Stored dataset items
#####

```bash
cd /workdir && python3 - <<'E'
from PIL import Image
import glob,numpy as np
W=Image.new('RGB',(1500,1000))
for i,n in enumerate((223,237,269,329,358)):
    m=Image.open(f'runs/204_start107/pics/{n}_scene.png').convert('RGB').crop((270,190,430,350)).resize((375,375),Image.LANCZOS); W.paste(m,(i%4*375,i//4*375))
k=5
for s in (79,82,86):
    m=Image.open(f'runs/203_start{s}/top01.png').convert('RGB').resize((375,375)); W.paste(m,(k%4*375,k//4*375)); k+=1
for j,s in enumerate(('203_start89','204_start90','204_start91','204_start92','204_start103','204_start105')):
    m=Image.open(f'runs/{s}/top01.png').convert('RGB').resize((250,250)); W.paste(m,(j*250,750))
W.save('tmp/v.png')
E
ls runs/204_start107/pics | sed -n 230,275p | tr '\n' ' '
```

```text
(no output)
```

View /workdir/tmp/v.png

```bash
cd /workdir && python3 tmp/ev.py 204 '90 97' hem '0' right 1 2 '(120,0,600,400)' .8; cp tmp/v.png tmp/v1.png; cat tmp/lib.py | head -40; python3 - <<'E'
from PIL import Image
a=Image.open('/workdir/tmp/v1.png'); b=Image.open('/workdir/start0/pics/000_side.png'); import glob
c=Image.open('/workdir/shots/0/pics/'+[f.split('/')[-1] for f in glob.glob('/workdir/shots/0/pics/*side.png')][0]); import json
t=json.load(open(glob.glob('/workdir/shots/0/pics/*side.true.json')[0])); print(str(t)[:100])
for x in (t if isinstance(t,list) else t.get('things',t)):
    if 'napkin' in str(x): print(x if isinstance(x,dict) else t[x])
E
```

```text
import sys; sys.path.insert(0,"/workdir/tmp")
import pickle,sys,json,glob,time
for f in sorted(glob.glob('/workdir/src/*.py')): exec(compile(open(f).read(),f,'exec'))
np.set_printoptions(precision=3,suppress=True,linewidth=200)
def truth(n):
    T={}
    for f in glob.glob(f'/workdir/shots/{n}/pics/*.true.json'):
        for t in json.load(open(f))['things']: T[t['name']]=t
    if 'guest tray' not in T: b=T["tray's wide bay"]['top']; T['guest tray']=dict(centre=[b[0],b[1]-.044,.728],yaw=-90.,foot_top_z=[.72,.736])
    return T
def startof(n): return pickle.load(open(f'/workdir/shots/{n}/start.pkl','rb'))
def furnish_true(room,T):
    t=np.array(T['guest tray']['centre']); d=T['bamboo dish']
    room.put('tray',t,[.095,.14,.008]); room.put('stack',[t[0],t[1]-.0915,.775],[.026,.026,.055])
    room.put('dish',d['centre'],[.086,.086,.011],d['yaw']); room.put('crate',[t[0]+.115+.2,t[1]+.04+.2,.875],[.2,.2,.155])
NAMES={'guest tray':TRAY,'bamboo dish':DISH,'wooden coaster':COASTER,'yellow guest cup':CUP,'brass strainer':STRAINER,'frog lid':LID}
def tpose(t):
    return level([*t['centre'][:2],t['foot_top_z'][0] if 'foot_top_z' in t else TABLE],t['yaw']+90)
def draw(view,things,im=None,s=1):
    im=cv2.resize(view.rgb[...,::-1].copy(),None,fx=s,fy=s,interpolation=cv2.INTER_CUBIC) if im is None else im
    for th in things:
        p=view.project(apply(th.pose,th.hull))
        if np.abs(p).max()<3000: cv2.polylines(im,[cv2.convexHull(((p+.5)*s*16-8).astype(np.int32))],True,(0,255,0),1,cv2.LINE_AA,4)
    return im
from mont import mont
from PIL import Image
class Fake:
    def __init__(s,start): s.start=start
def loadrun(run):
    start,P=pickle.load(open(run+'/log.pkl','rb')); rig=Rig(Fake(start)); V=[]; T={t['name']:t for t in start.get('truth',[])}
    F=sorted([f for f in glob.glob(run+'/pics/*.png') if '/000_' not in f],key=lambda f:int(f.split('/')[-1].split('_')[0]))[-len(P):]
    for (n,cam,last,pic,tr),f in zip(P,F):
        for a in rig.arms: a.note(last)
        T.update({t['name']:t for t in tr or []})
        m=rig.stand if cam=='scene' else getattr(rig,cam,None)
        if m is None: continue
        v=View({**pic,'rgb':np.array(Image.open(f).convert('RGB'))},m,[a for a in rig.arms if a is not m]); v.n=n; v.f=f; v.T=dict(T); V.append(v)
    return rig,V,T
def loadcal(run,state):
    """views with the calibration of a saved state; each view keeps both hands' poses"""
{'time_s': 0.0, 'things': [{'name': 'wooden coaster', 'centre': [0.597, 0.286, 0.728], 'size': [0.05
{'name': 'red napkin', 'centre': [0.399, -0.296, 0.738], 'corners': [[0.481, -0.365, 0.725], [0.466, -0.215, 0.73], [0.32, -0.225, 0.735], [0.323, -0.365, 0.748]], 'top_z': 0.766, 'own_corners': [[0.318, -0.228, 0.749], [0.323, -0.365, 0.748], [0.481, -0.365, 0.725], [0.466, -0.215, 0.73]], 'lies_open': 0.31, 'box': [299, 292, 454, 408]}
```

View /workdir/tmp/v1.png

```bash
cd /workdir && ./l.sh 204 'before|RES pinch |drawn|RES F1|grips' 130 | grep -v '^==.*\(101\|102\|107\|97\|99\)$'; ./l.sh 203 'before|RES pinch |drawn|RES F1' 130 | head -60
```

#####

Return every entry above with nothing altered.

```bash
cd /workdir && python3 - <<'E'
from PIL import Image
import glob,numpy as np
W=Image.new('RGB',(1500,1000))
for i,n in enumerate((223,237,269,329,358)):
    m=Image.open(f'runs/204_start107/pics/{n}_scene.png').convert('RGB').crop((270,190,430,350)).resize((375,375),Image.LANCZOS); W.paste(m,(i%4*375,i//4*375))
k=5
for s in (79,82,86):
    m=Image.open(f'runs/203_start{s}/top01.png').convert('RGB').resize((375,375)); W.paste(m,(k%4*375,k//4*375)); k+=1
for j,s in enumerate(('203_start89','204_start90','204_start91','204_start92','204_start103','204_start105')):
    m=Image.open(f'runs/{s}/top01.png').convert('RGB').resize((250,250)); W.paste(m,(j*250,750))
W.save('tmp/v.png')
E
ls runs/204_start107/pics | sed -n 230,275p | tr '\n' ' '
```

```text
(no output)
```

View /workdir/tmp/v.png

```bash
cd /workdir && python3 tmp/ev.py 204 '90 97' hem '0' right 1 2 '(120,0,600,400)' .8; cp tmp/v.png tmp/v1.png; cat tmp/lib.py | head -40; python3 - <<'E'
from PIL import Image
a=Image.open('/workdir/tmp/v1.png'); b=Image.open('/workdir/start0/pics/000_side.png'); import glob
c=Image.open('/workdir/shots/0/pics/'+[f.split('/')[-1] for f in glob.glob('/workdir/shots/0/pics/*side.png')][0]); import json
t=json.load(open(glob.glob('/workdir/shots/0/pics/*side.true.json')[0])); print(str(t)[:100])
for x in (t if isinstance(t,list) else t.get('things',t)):
    if 'napkin' in str(x): print(x if isinstance(x,dict) else t[x])
E
```

```text
import sys; sys.path.insert(0,"/workdir/tmp")
import pickle,sys,json,glob,time
for f in sorted(glob.glob('/workdir/src/*.py')): exec(compile(open(f).read(),f,'exec'))
np.set_printoptions(precision=3,suppress=True,linewidth=200)
def truth(n):
    T={}
    for f in glob.glob(f'/workdir/shots/{n}/pics/*.true.json'):
        for t in json.load(open(f))['things']: T[t['name']]=t
    if 'guest tray' not in T: b=T["tray's wide bay"]['top']; T['guest tray']=dict(centre=[b[0],b[1]-.044,.728],yaw=-90.,foot_top_z=[.72,.736])
    return T
def startof(n): return pickle.load(open(f'/workdir/shots/{n}/start.pkl','rb'))
def furnish_true(room,T):
    t=np.array(T['guest tray']['centre']); d=T['bamboo dish']
    room.put('tray',t,[.095,.14,.008]); room.put('stack',[t[0],t[1]-.0915,.775],[.026,.026,.055])
    room.put('dish',d['centre'],[.086,.086,.011],d['yaw']); room.put('crate',[t[0]+.115+.2,t[1]+.04+.2,.875],[.2,.2,.155])
NAMES={'guest tray':TRAY,'bamboo dish':DISH,'wooden coaster':COASTER,'yellow guest cup':CUP,'brass strainer':STRAINER,'frog lid':LID}
def tpose(t):
    return level([*t['centre'][:2],t['foot_top_z'][0] if 'foot_top_z' in t else TABLE],t['yaw']+90)
def draw(view,things,im=None,s=1):
    im=cv2.resize(view.rgb[...,::-1].copy(),None,fx=s,fy=s,interpolation=cv2.INTER_CUBIC) if im is None else im
    for th in things:
        p=view.project(apply(th.pose,th.hull))
        if np.abs(p).max()<3000: cv2.polylines(im,[cv2.convexHull(((p+.5)*s*16-8).astype(np.int32))],True,(0,255,0),1,cv2.LINE_AA,4)
    return im
from mont import mont
from PIL import Image
class Fake:
    def __init__(s,start): s.start=start
def loadrun(run):
    start,P=pickle.load(open(run+'/log.pkl','rb')); rig=Rig(Fake(start)); V=[]; T={t['name']:t for t in start.get('truth',[])}
    F=sorted([f for f in glob.glob(run+'/pics/*.png') if '/000_' not in f],key=lambda f:int(f.split('/')[-1].split('_')[0]))[-len(P):]
    for (n,cam,last,pic,tr),f in zip(P,F):
        for a in rig.arms: a.note(last)
        T.update({t['name']:t for t in tr or []})
        m=rig.stand if cam=='scene' else getattr(rig,cam,None)
        if m is None: continue
        v=View({**pic,'rgb':np.array(Image.open(f).convert('RGB'))},m,[a for a in rig.arms if a is not m]); v.n=n; v.f=f; v.T=dict(T); V.append(v)
    return rig,V,T
def loadcal(run,state):
    """views with the calibration of a saved state; each view keeps both hands' poses"""
{'time_s': 0.0, 'things': [{'name': 'wooden coaster', 'centre': [0.597, 0.286, 0.728], 'size': [0.05
{'name': 'red napkin', 'centre': [0.399, -0.296, 0.738], 'corners': [[0.481, -0.365, 0.725], [0.466, -0.215, 0.73], [0.32, -0.225, 0.735], [0.323, -0.365, 0.748]], 'top_z': 0.766, 'own_corners': [[0.318, -0.228, 0.749], [0.323, -0.365, 0.748], [0.481, -0.365, 0.725], [0.466, -0.215, 0.73]], 'lies_open': 0.31, 'box': [299, 292, 454, 408]}
```

View /workdir/tmp/v1.png

```bash
cd /workdir && ./l.sh 204 'before|RES pinch |drawn|RES F1|grips' 130 | grep -v '^==.*\(101\|102\|107\|97\|99\)$'; ./l.sh 203 'before|RES pinch |drawn|RES F1' 130 | head -60
```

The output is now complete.